Sunday, 3 March 2019

Trying To Make Sense Of QVM’s Upper Market Decline.

This may seem blindingly obvious but there is a simple reason why shopping centres are reducing the space devoted to standard shops and creating more entertainment - footfall is down.

Shoppers are no longer inspired by simple shopping and no amount of advertising is going to correct that. But modern retail thinking suggests there are other things that bring consumers to retail centres – things like concerts, arts centres, spas, fitness clubs, children’s activities, fine dining – and the list goes on. Things that create a desirable link with customers, and help form a bond, perhaps a community bond, that makes a centre able to satisfy other needs. Importantly these services provide a level of leisure and entertainment that can never be satisfied online.  

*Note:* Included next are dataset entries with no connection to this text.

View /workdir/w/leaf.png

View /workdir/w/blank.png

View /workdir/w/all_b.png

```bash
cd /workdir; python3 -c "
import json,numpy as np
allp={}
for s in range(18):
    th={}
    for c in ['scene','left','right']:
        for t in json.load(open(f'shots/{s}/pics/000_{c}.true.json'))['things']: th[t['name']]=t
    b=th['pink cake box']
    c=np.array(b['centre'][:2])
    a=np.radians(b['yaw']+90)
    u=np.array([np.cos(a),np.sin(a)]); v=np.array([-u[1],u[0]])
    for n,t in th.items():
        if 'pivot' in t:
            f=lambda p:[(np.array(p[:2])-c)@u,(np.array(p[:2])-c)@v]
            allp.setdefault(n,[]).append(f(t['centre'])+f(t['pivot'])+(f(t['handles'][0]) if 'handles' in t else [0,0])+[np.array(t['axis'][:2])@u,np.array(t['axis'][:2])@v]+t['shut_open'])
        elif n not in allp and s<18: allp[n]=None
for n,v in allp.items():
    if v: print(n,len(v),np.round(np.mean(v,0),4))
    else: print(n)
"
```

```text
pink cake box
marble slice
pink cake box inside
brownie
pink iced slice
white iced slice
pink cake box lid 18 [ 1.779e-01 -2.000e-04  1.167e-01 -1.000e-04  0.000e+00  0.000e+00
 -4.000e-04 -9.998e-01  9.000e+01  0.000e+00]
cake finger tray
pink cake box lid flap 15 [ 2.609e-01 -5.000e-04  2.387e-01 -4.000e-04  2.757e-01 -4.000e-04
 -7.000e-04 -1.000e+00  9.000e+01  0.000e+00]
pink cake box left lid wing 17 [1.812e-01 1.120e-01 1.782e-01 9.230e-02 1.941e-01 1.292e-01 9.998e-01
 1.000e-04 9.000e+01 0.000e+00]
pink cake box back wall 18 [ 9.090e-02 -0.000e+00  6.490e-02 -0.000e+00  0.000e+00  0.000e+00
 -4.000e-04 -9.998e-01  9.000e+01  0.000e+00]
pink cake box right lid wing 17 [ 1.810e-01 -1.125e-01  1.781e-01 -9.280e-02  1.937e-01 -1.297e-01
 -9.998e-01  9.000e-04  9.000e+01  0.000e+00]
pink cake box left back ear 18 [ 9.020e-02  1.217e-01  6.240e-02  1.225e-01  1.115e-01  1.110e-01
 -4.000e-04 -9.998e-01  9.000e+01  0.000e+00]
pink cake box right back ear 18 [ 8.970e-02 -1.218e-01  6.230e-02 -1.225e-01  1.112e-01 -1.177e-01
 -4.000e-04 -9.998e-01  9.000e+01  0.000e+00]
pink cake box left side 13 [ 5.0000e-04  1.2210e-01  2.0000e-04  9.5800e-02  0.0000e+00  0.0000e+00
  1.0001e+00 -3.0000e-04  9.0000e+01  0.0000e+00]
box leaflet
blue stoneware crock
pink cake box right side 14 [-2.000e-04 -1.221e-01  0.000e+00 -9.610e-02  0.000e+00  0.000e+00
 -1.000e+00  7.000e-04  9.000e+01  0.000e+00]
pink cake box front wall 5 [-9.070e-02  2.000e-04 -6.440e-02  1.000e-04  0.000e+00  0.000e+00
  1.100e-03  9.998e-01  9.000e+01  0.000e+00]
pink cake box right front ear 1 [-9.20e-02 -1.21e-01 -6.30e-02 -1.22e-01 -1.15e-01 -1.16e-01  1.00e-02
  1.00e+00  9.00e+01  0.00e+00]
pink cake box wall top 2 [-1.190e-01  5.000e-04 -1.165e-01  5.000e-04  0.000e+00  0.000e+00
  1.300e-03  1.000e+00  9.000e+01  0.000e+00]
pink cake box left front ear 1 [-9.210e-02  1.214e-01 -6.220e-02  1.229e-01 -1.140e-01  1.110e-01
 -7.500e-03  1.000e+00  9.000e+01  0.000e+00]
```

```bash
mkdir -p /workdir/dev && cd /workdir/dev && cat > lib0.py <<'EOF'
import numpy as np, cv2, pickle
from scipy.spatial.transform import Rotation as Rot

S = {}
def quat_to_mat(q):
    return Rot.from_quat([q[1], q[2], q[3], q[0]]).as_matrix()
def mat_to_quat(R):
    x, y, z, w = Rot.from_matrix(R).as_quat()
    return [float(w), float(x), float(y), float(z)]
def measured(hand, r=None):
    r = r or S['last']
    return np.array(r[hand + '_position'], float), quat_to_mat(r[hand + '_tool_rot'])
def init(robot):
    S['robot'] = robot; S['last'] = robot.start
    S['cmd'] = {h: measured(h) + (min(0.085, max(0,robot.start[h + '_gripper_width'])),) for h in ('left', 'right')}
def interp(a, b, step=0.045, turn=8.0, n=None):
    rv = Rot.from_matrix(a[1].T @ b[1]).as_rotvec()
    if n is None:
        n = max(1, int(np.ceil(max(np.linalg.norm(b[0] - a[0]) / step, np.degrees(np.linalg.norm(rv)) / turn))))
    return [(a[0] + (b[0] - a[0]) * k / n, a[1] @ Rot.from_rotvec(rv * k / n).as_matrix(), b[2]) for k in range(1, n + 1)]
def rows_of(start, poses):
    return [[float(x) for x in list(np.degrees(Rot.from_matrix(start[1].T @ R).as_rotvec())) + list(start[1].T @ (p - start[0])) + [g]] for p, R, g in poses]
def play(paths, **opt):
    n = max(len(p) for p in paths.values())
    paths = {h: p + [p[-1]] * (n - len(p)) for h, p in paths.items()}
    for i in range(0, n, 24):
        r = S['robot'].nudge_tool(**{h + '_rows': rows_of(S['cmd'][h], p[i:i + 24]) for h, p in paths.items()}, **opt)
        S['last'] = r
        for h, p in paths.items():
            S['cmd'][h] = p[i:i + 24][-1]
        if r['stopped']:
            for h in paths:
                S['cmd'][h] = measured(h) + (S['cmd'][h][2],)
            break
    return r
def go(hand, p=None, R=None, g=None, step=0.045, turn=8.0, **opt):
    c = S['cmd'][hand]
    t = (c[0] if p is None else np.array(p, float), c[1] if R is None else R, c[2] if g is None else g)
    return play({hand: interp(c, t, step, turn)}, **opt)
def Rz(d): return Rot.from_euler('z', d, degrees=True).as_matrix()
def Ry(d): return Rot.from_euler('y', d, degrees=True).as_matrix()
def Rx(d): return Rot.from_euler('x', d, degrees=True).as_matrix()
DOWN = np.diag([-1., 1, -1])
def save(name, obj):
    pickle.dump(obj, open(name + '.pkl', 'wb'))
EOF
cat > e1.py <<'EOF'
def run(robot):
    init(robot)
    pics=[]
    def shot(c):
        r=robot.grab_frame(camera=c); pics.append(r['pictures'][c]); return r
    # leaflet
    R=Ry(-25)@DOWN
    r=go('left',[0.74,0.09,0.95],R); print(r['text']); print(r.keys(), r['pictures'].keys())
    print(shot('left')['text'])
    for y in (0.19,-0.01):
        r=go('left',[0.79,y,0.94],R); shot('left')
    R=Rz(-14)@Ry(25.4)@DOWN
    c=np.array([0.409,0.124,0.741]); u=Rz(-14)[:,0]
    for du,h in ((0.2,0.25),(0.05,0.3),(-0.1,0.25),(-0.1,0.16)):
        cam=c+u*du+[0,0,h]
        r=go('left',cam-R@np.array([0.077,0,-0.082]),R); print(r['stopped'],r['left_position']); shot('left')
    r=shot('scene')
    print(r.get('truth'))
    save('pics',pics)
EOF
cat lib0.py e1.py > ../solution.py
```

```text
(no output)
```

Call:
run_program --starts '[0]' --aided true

QVM is experiencing the same decline in “shopping activity” and that is why trader numbers are falling.  QVM has very successfully enhanced food and entertainment in its Night Market schedule, but the daytime activity remains a challenge, at least in the Upper Market. String Bean Alley is an interesting exercise.  It has the potential to create something new and interesting for the Day Market, and it fits in well with Night Market activities.

But the bigger picture for the Upper Market is a major exercise. It requires intense retail thinking and probably thinking that is driven by new learning. There is a huge amount of new learning and experimentation going on right now. Retailers around the globe are spending millions on new ways of exciting consumers and making shopping (sorry, “retail experiences”) more convenient and desirable.

To some extent that future is out of the hands of individual traders although the search for new entrepreneurial ideas, and general excellence in retailing, should remain the aim for every trader. But amongst traders there are real frustrations with things like stall gaps, and when times are tough, time is an enemy.  It might be helpful if we could start the conversation on how we curate a better market right now. There are plenty who would put their shoulder to that cause.